黒壁という会社の価値を上げようと取り組んだ考え方そのものは妥当なものだが、手法が妥当であったかというと?が残る。提供するサービスの質を上げて客単価をアップしようとすることは、今日の中小企業においては至極当然の戦略だ。しかし、効果が上がるまでに時間がかかり、その間一時的に売上は低下する。そのあたりのマネジメントができなかったといえるだろう。なにより、ガラス文化発信の拠点であった美術館を失ったことは大きい。

ある人曰く「年間200万人も来ていて、赤字になること自体が不思議」と。集客力はあるはずだが、最初は黒壁が集客エンジンであったのに、いつの頃からか大河ドラマの神風だよりになっていたことも否めない。
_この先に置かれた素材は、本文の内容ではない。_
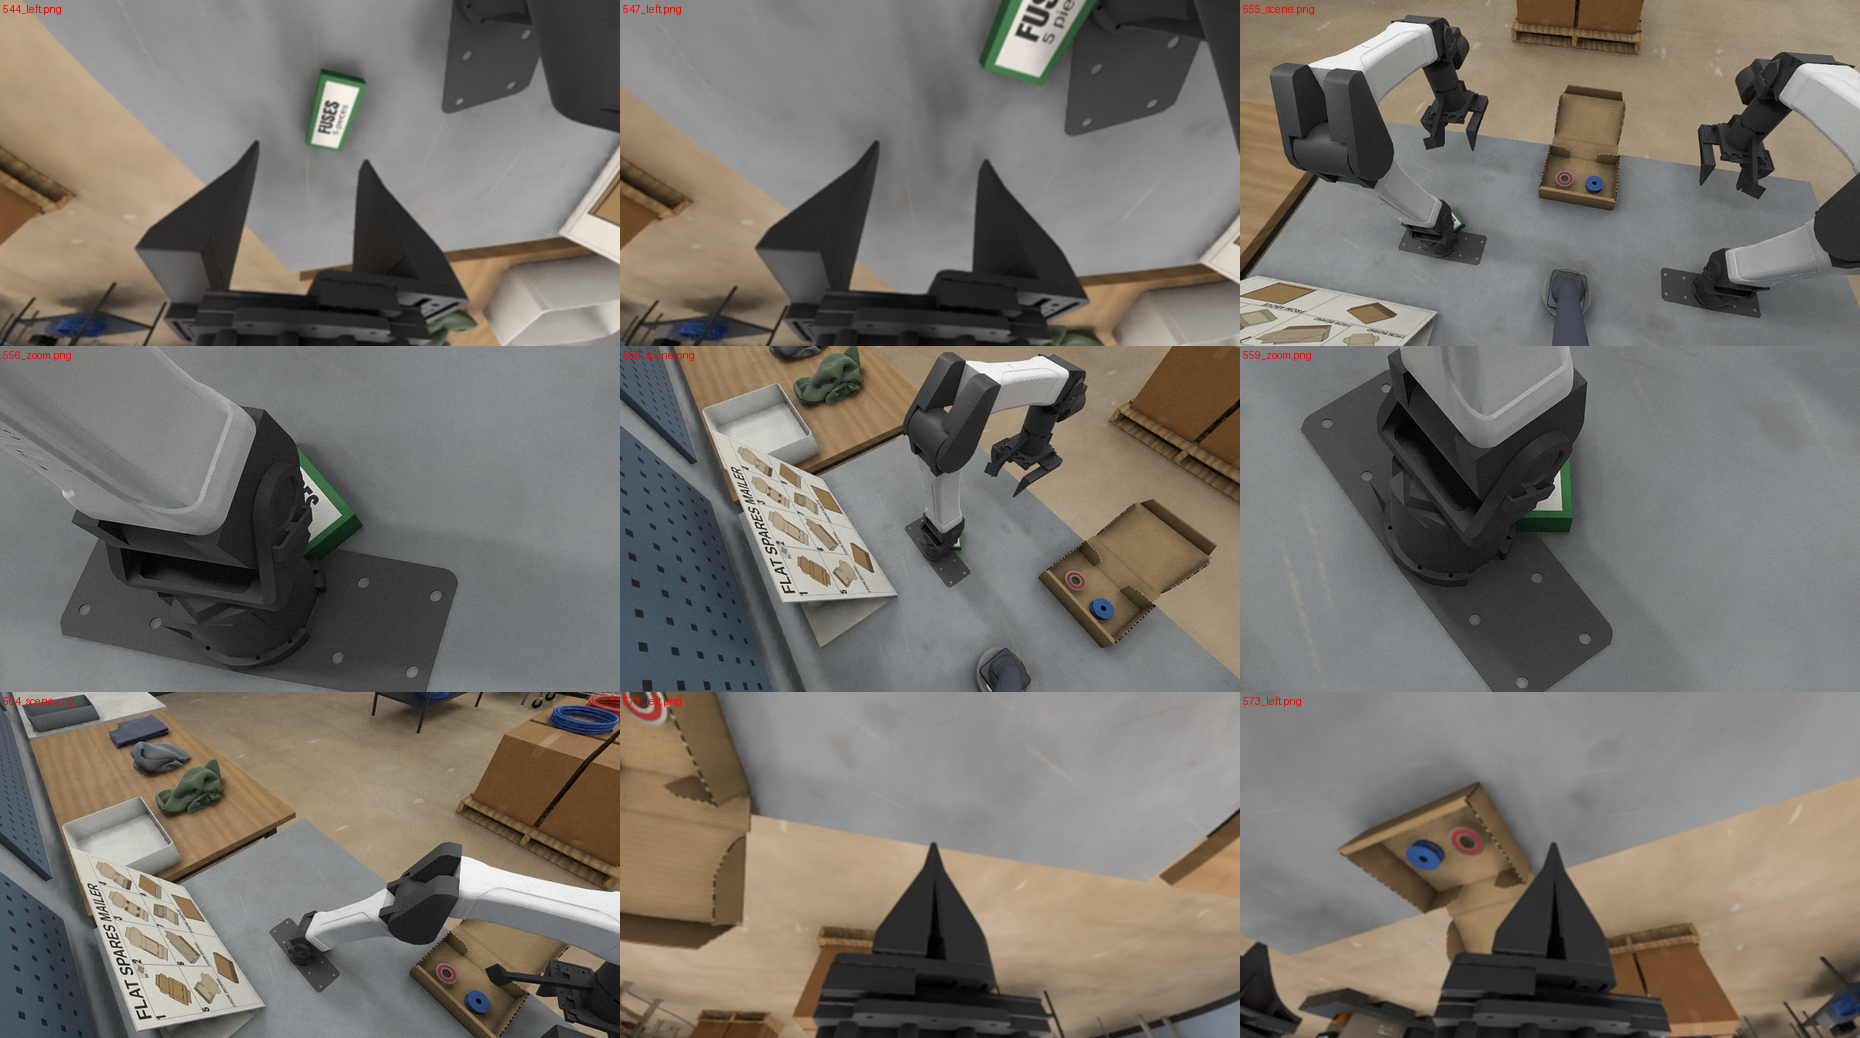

さて、過ぎたことを悔いても始まらない。もう一度やり直さなければならないのだから。

黒壁の立役者であった笹原さんは「文化の情報発信こそが最も重要」としばしば語られた。
秀吉博のトータルコーディネーターであった出島二郎氏曰く「店そのものが文化にならねばならない」と。
この原点に立つべきではないか?

25年以上たっても、残念ながら黒壁ガラスというものが生み出されていない。過去にいろいろと試みられたが、オブジェ的なものが多かったように思う。しかし、ガラスというものはもともとが実用品として発展し、それがあるスタイルとしてブランド化されてきた。ボヘミア、ヴェネツィア、バカラ等々しかり。

初期はガラス文化の紹介でよかったかもしれないが、いいかげんにガラス文化を生み出すことが求められているのではないか?レストランも体験教室も所詮は時間消費型ビジネスであり、それを支える黒壁というブランドプレステージを生み出すのはガラス文化の創造がもっともふさわしいと思う。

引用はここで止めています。